Unsustainable water use in India is threatening agricultural production and raising the spectre of a major water crisis.

Matthew Rodell of NASA's Goddard Space Flight Center in Greenbelt, Maryland, and colleagues used data from the Gravity Recovery and Climate Experiment (GRACE) satellites — operated by NASA and the German Aerospace Center (DLR) — to determine how groundwater levels are changing in the Indian states of Rajasthan, Punjab and Haryana, which includes the national capital of New Delhi.

If farmers could shift away from water-intensive crops and implement more efficient irrigation methods, that would help.

Their research, published online in Nature this week (M. Rodell et al. Nature doi:10.1038/nature08238; 2009), found gravity anomalies suggesting a net loss of 109 cubic kilometres of water — equivalent to a mass of 109 billion tonnes — from August 2002 to October 2008. The amount lost is double the capacity of India's largest surface-water reservoir, the Upper Wainganga, and almost three times the capacity of Lake Mead in Nevada, the largest reservoir in the United States.

A second study using GRACE data, by scientists at the University of Colorado and the National Center for Atmospheric Research in Boulder, has found that the most intensively irrigated areas in northern India, eastern Pakistan and parts of Bangladesh are losing groundwater at an overall rate of 54 cubic kilometres per year, consistent with Rodell's results (V. M. Tiwari et al. Geophys. Res. Lett. doi:10.1029/2009GL039401; in the press).

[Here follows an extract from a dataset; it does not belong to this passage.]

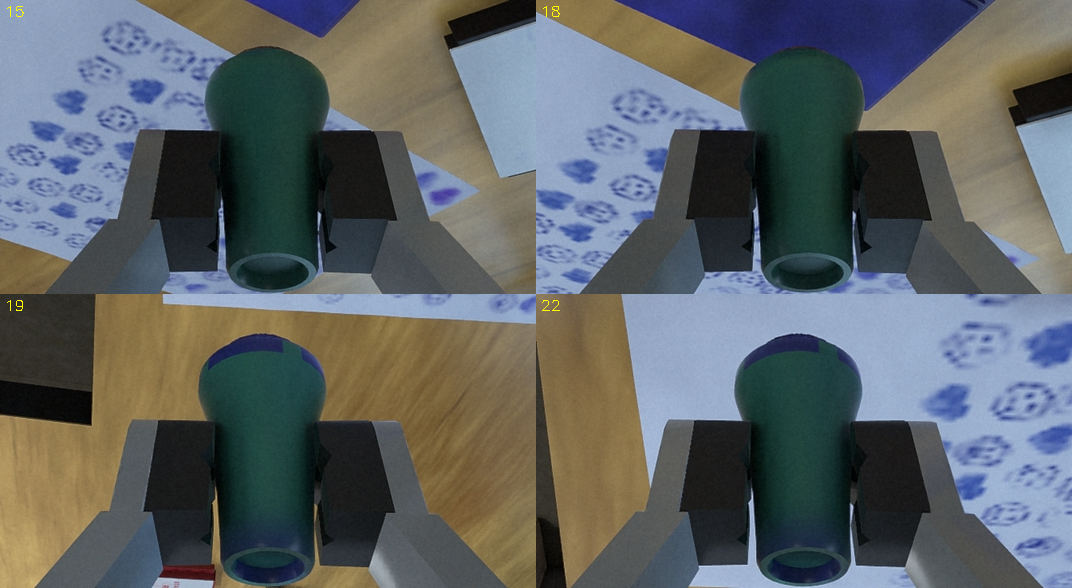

Groundwater depletion in northwest India is a known problem, but Rodell's data suggest that the loss rate is around 20% higher than the Indian authorities have previously estimated.

Rodell notes that rainfall during the study period was close to the long-term climatic mean, and says that the observed groundwater depletion is unlikely to be the result of unusual dryness or variability.

The regions of Rajasthan, Punjab and Haryana have a combined population of 114 million people, and receive an average of 500 millimetres of rainfall per year — just slightly less than that of London — but with pronounced seasonal and regional differences. Although less than a third of agricultural land there is irrigated, crop irrigation accounts for up to 95% of groundwater consumption. "If farmers could shift away from water-intensive crops, such as rice, and implement more efficient irrigation methods, that would help," says Rodell.

Meanwhile, the Indian government is looking into framing regulations to reduce groundwater consumption. "Hopefully," says Rodell, "our research will give them the evidence they need to carry through."